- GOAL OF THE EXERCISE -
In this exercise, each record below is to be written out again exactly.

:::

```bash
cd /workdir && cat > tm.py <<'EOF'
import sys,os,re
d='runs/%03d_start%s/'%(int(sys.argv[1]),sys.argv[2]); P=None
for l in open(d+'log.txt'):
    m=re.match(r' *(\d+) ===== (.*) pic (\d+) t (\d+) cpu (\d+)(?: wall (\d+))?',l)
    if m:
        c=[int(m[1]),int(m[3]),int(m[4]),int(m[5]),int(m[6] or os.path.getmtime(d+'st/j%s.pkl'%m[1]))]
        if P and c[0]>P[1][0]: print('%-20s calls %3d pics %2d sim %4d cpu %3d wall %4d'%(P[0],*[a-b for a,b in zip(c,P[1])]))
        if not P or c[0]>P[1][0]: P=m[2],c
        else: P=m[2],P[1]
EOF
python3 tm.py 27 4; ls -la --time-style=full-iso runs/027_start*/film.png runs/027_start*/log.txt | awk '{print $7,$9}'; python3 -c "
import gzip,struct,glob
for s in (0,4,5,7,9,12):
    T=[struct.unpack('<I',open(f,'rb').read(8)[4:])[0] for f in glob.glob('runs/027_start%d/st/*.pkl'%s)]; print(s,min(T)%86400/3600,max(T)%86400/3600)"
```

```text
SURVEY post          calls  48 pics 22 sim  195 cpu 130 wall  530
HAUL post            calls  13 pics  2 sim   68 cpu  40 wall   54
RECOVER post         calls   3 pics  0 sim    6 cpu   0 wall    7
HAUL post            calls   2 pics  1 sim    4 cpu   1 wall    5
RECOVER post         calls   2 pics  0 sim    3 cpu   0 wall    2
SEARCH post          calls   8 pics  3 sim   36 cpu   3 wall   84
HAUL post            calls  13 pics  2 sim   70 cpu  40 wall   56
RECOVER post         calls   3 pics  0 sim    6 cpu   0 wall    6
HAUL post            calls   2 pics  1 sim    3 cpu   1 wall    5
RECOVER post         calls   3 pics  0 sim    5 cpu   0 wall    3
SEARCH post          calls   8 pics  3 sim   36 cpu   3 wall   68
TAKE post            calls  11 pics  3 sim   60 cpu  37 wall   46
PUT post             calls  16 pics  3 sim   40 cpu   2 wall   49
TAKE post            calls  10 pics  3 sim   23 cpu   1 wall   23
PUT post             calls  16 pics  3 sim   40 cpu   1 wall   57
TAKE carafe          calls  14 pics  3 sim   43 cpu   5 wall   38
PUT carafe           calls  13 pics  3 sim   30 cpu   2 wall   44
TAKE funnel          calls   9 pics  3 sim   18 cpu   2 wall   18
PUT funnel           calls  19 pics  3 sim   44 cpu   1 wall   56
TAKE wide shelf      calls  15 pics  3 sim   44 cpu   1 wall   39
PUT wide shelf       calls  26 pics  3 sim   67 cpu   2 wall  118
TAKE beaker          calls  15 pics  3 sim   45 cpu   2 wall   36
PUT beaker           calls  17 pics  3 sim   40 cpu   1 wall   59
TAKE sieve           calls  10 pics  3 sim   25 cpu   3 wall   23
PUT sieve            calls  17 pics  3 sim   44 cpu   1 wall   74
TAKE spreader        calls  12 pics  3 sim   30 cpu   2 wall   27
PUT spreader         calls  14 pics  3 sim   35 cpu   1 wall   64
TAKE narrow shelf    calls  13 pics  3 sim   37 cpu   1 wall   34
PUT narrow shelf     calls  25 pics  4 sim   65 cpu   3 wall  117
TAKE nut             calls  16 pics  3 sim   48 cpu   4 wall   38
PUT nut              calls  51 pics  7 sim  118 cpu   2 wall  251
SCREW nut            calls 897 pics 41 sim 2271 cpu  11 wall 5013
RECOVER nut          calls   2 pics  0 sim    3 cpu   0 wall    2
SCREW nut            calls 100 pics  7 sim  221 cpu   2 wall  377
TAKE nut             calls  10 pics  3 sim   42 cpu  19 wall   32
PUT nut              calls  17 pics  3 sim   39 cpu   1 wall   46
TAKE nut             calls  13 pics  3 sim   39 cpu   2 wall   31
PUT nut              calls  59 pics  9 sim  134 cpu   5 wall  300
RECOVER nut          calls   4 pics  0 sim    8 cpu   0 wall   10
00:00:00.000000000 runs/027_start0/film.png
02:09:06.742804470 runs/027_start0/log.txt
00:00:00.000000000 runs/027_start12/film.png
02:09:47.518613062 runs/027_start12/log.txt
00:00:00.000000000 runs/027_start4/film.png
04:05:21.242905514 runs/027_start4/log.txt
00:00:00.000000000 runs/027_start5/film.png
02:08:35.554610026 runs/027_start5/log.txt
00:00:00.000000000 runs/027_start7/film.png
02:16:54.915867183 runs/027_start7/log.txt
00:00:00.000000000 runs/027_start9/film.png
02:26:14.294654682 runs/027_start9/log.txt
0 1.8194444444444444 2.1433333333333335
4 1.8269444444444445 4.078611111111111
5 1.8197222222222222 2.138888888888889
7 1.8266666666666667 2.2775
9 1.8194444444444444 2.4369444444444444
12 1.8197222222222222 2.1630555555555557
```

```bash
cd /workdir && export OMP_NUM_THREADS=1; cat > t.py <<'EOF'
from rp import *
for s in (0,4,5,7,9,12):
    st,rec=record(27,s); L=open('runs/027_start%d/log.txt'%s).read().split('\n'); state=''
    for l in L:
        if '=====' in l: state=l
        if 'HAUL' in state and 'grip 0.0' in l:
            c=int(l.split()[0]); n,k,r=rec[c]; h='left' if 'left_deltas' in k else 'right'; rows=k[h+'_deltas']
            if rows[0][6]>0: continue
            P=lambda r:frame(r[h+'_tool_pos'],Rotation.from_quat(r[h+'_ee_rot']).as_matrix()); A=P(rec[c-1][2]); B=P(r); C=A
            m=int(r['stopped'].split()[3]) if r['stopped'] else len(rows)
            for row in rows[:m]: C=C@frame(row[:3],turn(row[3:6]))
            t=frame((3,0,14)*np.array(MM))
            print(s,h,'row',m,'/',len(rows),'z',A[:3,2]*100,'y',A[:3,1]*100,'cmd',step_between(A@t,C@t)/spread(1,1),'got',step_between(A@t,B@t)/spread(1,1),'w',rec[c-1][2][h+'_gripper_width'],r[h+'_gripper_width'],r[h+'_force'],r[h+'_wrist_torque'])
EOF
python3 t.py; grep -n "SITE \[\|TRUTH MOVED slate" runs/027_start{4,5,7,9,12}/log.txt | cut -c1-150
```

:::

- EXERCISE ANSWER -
```bash
cd /workdir && cat > tm.py <<'EOF'
import sys,os,re
d='runs/%03d_start%s/'%(int(sys.argv[1]),sys.argv[2]); P=None
for l in open(d+'log.txt'):
    m=re.match(r' *(\d+) ===== (.*) pic (\d+) t (\d+) cpu (\d+)(?: wall (\d+))?',l)
    if m:
        c=[int(m[1]),int(m[3]),int(m[4]),int(m[5]),int(m[6] or os.path.getmtime(d+'st/j%s.pkl'%m[1]))]
        if P and c[0]>P[1][0]: print('%-20s calls %3d pics %2d sim %4d cpu %3d wall %4d'%(P[0],*[a-b for a,b in zip(c,P[1])]))
        if not P or c[0]>P[1][0]: P=m[2],c
        else: P=m[2],P[1]
EOF
python3 tm.py 27 4; ls -la --time-style=full-iso runs/027_start*/film.png runs/027_start*/log.txt | awk '{print $7,$9}'; python3 -c "
import gzip,struct,glob
for s in (0,4,5,7,9,12):
    T=[struct.unpack('<I',open(f,'rb').read(8)[4:])[0] for f in glob.glob('runs/027_start%d/st/*.pkl'%s)]; print(s,min(T)%86400/3600,max(T)%86400/3600)"
```

```text
SURVEY post          calls  48 pics 22 sim  195 cpu 130 wall  530
HAUL post            calls  13 pics  2 sim   68 cpu  40 wall   54
RECOVER post         calls   3 pics  0 sim    6 cpu   0 wall    7
HAUL post            calls   2 pics  1 sim    4 cpu   1 wall    5
RECOVER post         calls   2 pics  0 sim    3 cpu   0 wall    2
SEARCH post          calls   8 pics  3 sim   36 cpu   3 wall   84
HAUL post            calls  13 pics  2 sim   70 cpu  40 wall   56
RECOVER post         calls   3 pics  0 sim    6 cpu   0 wall    6
HAUL post            calls   2 pics  1 sim    3 cpu   1 wall    5
RECOVER post         calls   3 pics  0 sim    5 cpu   0 wall    3
SEARCH post          calls   8 pics  3 sim   36 cpu   3 wall   68
TAKE post            calls  11 pics  3 sim   60 cpu  37 wall   46
PUT post             calls  16 pics  3 sim   40 cpu   2 wall   49
TAKE post            calls  10 pics  3 sim   23 cpu   1 wall   23
PUT post             calls  16 pics  3 sim   40 cpu   1 wall   57
TAKE carafe          calls  14 pics  3 sim   43 cpu   5 wall   38
PUT carafe           calls  13 pics  3 sim   30 cpu   2 wall   44
TAKE funnel          calls   9 pics  3 sim   18 cpu   2 wall   18
PUT funnel           calls  19 pics  3 sim   44 cpu   1 wall   56
TAKE wide shelf      calls  15 pics  3 sim   44 cpu   1 wall   39
PUT wide shelf       calls  26 pics  3 sim   67 cpu   2 wall  118
TAKE beaker          calls  15 pics  3 sim   45 cpu   2 wall   36
PUT beaker           calls  17 pics  3 sim   40 cpu   1 wall   59
TAKE sieve           calls  10 pics  3 sim   25 cpu   3 wall   23
PUT sieve            calls  17 pics  3 sim   44 cpu   1 wall   74
TAKE spreader        calls  12 pics  3 sim   30 cpu   2 wall   27
PUT spreader         calls  14 pics  3 sim   35 cpu   1 wall   64
TAKE narrow shelf    calls  13 pics  3 sim   37 cpu   1 wall   34
PUT narrow shelf     calls  25 pics  4 sim   65 cpu   3 wall  117
TAKE nut             calls  16 pics  3 sim   48 cpu   4 wall   38
PUT nut              calls  51 pics  7 sim  118 cpu   2 wall  251
SCREW nut            calls 897 pics 41 sim 2271 cpu  11 wall 5013
RECOVER nut          calls   2 pics  0 sim    3 cpu   0 wall    2
SCREW nut            calls 100 pics  7 sim  221 cpu   2 wall  377
TAKE nut             calls  10 pics  3 sim   42 cpu  19 wall   32
PUT nut              calls  17 pics  3 sim   39 cpu   1 wall   46
TAKE nut             calls  13 pics  3 sim   39 cpu   2 wall   31
PUT nut              calls  59 pics  9 sim  134 cpu   5 wall  300
RECOVER nut          calls   4 pics  0 sim    8 cpu   0 wall   10
00:00:00.000000000 runs/027_start0/film.png
02:09:06.742804470 runs/027_start0/log.txt
00:00:00.000000000 runs/027_start12/film.png
02:09:47.518613062 runs/027_start12/log.txt
00:00:00.000000000 runs/027_start4/film.png
04:05:21.242905514 runs/027_start4/log.txt
00:00:00.000000000 runs/027_start5/film.png
02:08:35.554610026 runs/027_start5/log.txt
00:00:00.000000000 runs/027_start7/film.png
02:16:54.915867183 runs/027_start7/log.txt
00:00:00.000000000 runs/027_start9/film.png
02:26:14.294654682 runs/027_start9/log.txt
0 1.8194444444444444 2.1433333333333335
4 1.8269444444444445 4.078611111111111
5 1.8197222222222222 2.138888888888889
7 1.8266666666666667 2.2775
9 1.8194444444444444 2.4369444444444444
12 1.8197222222222222 2.1630555555555557
```

```bash
cd /workdir && export OMP_NUM_THREADS=1; cat > t.py <<'EOF'
from rp import *
for s in (0,4,5,7,9,12):
    st,rec=record(27,s); L=open('runs/027_start%d/log.txt'%s).read().split('\n'); state=''
    for l in L:
        if '=====' in l: state=l
        if 'HAUL' in state and 'grip 0.0' in l:
            c=int(l.split()[0]); n,k,r=rec[c]; h='left' if 'left_deltas' in k else 'right'; rows=k[h+'_deltas']
            if rows[0][6]>0: continue
            P=lambda r:frame(r[h+'_tool_pos'],Rotation.from_quat(r[h+'_ee_rot']).as_matrix()); A=P(rec[c-1][2]); B=P(r); C=A
            m=int(r['stopped'].split()[3]) if r['stopped'] else len(rows)
            for row in rows[:m]: C=C@frame(row[:3],turn(row[3:6]))
            t=frame((3,0,14)*np.array(MM))
            print(s,h,'row',m,'/',len(rows),'z',A[:3,2]*100,'y',A[:3,1]*100,'cmd',step_between(A@t,C@t)/spread(1,1),'got',step_between(A@t,B@t)/spread(1,1),'w',rec[c-1][2][h+'_gripper_width'],r[h+'_gripper_width'],r[h+'_force'],r[h+'_wrist_torque'])
EOF
python3 t.py; grep -n "SITE \[\|TRUTH MOVED slate" runs/027_start{4,5,7,9,12}/log.txt | cut -c1-150
```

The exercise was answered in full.